The Dow Jones Industrial Average currently sits above 25,000, although it’s gone the majority of the year in consolidation, hovering in a range just below the January all-time highs. 21 years ago today, the Dow was approaching 8,000 for the first time ever. It would break through with relative ease.

I came across a Barron’s cover story from the very week it happened in 1997.

Here are some quotes that would be perfectly at home in a brand new article written today, with only minor modifications…
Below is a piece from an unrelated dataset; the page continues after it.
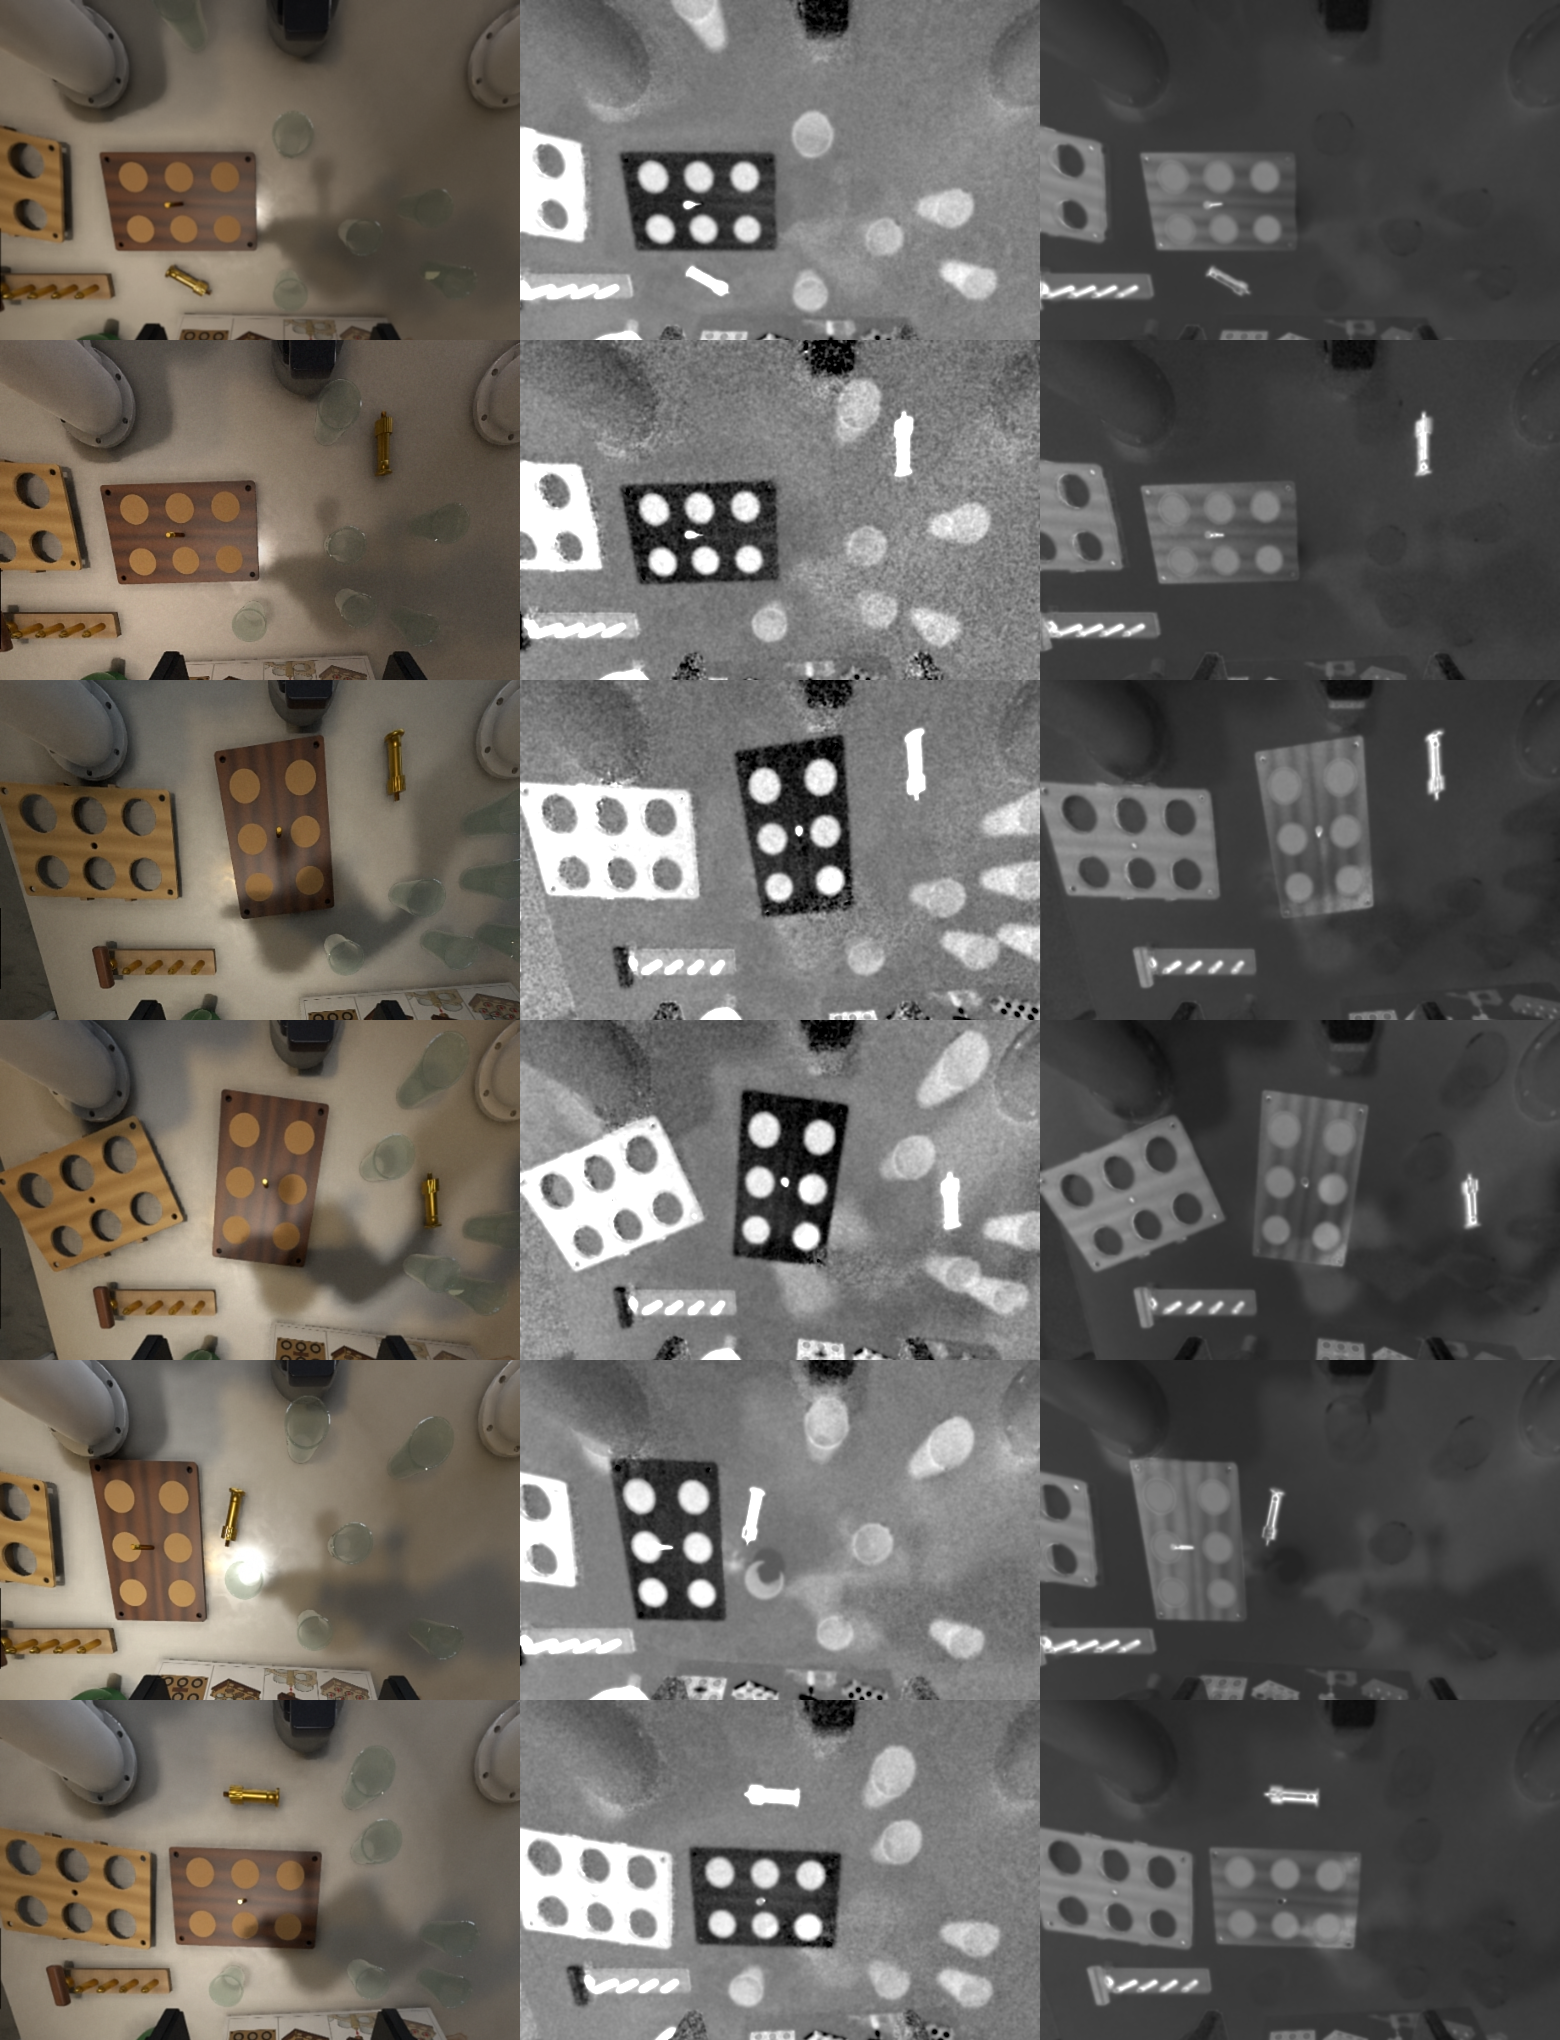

Thanks to strong growth in corporate profits and a favorable interest-rate backdrop, the Dow has taken only five months to move from the 7000 level, which was achieved on Feb. 13, to stand within a whisker of the next 1,000-point hurdle. And the Dow seems sure to surpass 8000 in the near future, perhaps even this week. The jaded — and who isn’t, these days? — will argue there’s no magic in big, round numbers anymore. 

and

The beast at hand deserves at least an honorable mention for chutzpah, for having left so many traditional valuation benchmarks behind. For instance, at today’s lofty price, the S&P 500 sports a dividend yield of only 1.73%, significantly below the 2% level at which the market began to be considered overvalued. Likewise, the index is selling for 5.3 times book value, at the upper reaches of historical bands.

Bull markets always, always, always feature a stretching out of multiples in one form or another, which is because people grow more risk-agreeable as their gains pile up and volatility becomes a more distant memory. None of this was out of order then, nor is it particularly extraordinary in the current environment. The current dividend yield of the Dow Jones is 2.17%, significantly higher than it was in July ’97, even as interest rates are significantly lower today.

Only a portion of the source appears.